Children with breath-holding spells are often prescribed with sedative or anti-convulsant drugs either because a mistaken diagnosis of epilepsy is made or because of belief that these drugs will prevent or reduce the frequency of the spells. However, there is absolutely no evidence to support this view(4). McWilliam and Stephenson(5) reported a very successful trial of atropine in a small series of children with unusually severe or frequent breath-holding attacks.

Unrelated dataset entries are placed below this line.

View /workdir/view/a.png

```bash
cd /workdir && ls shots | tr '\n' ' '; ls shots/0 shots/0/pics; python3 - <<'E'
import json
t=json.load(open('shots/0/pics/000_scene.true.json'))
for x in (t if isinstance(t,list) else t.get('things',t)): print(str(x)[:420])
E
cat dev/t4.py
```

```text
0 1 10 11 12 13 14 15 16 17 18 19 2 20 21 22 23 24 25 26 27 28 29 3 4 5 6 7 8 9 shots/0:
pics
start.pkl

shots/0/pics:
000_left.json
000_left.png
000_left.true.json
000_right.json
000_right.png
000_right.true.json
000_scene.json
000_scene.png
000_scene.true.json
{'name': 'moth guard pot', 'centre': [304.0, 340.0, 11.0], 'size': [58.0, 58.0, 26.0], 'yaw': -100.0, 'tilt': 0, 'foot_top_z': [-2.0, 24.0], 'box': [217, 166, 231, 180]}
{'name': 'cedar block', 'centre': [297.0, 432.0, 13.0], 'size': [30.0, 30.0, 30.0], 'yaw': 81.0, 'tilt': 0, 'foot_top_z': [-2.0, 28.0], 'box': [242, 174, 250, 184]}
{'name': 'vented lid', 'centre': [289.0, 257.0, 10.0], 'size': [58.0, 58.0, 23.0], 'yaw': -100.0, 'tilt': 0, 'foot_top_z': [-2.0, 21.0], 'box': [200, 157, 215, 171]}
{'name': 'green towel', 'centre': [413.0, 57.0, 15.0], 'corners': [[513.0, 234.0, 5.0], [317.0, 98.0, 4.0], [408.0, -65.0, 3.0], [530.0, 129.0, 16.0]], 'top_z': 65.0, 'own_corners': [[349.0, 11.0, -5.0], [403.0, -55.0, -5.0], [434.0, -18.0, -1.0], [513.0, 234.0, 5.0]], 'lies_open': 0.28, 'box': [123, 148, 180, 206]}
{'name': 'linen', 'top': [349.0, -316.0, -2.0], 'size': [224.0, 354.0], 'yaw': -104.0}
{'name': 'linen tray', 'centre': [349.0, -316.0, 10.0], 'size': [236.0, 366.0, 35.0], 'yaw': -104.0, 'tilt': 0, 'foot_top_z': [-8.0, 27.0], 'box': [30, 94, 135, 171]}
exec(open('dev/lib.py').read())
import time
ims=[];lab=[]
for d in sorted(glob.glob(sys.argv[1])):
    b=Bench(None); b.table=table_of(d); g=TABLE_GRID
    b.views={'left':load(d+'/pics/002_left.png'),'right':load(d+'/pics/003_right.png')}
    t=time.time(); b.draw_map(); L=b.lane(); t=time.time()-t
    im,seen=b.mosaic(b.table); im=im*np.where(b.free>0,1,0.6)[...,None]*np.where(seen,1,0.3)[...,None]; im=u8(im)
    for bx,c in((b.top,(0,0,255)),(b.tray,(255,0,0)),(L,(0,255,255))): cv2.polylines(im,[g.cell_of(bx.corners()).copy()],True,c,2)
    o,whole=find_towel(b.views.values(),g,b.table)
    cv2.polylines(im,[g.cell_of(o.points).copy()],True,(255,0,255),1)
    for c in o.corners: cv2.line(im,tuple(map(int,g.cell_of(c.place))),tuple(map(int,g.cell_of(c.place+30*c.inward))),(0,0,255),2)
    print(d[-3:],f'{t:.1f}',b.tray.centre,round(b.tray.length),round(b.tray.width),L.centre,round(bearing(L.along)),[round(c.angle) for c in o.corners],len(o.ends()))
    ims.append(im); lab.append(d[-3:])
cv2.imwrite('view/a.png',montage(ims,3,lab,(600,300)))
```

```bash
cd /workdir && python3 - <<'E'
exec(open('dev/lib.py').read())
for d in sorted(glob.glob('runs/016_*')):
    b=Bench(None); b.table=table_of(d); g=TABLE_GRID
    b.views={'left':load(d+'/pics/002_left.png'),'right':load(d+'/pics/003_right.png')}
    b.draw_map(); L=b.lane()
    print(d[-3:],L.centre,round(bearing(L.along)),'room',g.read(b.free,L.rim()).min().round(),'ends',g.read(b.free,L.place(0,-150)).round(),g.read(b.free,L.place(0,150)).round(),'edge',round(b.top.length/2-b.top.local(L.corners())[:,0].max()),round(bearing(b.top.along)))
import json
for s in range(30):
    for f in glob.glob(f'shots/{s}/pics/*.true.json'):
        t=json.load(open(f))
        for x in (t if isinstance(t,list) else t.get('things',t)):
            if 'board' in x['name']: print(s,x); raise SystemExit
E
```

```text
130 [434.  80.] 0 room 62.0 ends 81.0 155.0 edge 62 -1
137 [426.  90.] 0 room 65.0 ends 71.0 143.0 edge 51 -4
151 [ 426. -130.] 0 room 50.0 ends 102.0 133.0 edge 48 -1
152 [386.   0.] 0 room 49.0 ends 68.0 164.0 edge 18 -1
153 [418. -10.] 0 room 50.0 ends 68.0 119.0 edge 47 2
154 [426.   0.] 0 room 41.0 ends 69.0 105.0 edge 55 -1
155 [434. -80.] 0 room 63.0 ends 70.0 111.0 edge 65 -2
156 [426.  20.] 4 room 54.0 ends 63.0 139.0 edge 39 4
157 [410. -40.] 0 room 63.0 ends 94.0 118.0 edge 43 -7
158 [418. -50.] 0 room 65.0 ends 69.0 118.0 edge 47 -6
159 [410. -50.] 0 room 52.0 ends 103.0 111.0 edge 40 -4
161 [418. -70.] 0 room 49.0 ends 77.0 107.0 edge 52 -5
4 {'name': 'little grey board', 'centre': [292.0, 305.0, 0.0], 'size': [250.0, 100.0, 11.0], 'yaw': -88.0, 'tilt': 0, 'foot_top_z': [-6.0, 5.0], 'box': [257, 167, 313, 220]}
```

In this series, piracetam was used with success for breath-holding attacks. Piracetam (2-oxo-l-pyrrolidine) has been used for various cognitive disorders of children. In adults this has been used for post-anoxic action myoclonus. The author in his article argues that in children with breath-holding spells there appears to be a close relationship between pathogenesis of spells and diffuse cerebral anoxia leading to un-consciousness. Piracetam is associated with increased brain tissue oxygen consumption and its ability to increase the inhibitory
hyperpolarizing processes in a manner similar to that of GABA(6). Probably, because of these reasons piracetam helped in controlling the breath-holding attacks in his series.

Should we prescribe Piracetamto all patients of breath-holding spells? Basically, the attacks are triggered by a disciplinary conflict between parents and child, the child using the attacks or threat of an attack to assert himself and to express his anger. Proper family counselling and assuring the parents that the attack do not represent any danger to the child, are often effective in stopping them(4). A few such children become prone to syncope and behavior disturbances later in life, otherwise no long-term or short-term problem is associated with breath-holding spells. So, expensive therapy in form of piracetam administration will not be worthwhile for routine management of breath-holding spells, especially in our setting. The strong emphasis about innocuous nature of breath-holding spells to parents will mostly bring about the desired result.
 

Ravindra Kumar Garg,
Department of Neurology,
Institute of Medical Sciences,
 BHU, Varanasi
221 005,
India.

 

Reference


1. Hunt CE. Relationship between breath- holding spells and cardiorespiratory control: A new perspective. J Pediatr 1991; 117: 245-247.

2. Paulson G. Breath-holding spells: A fatal case.
Dev Med Child Neurol1963; 5: 246- 251.

3.
Mc William RC Stephenson JBP. Atro-pine treatment of reflex anoxic seizures. Arch Dis Child 1984; 59: 473-475.

4. Gordon N. Breath-holding spells. Dev Med Child Neurol1987; 29: 811-814.

5. Stephenson JPs. Blue Breath-holding is benign. Arch Dis Child 1991; 66: 255-258.

6. Gouliav AH, Senning A. Piracetam and other structurally related nootropics. Brain Res Rev 1994; 19: 180-222.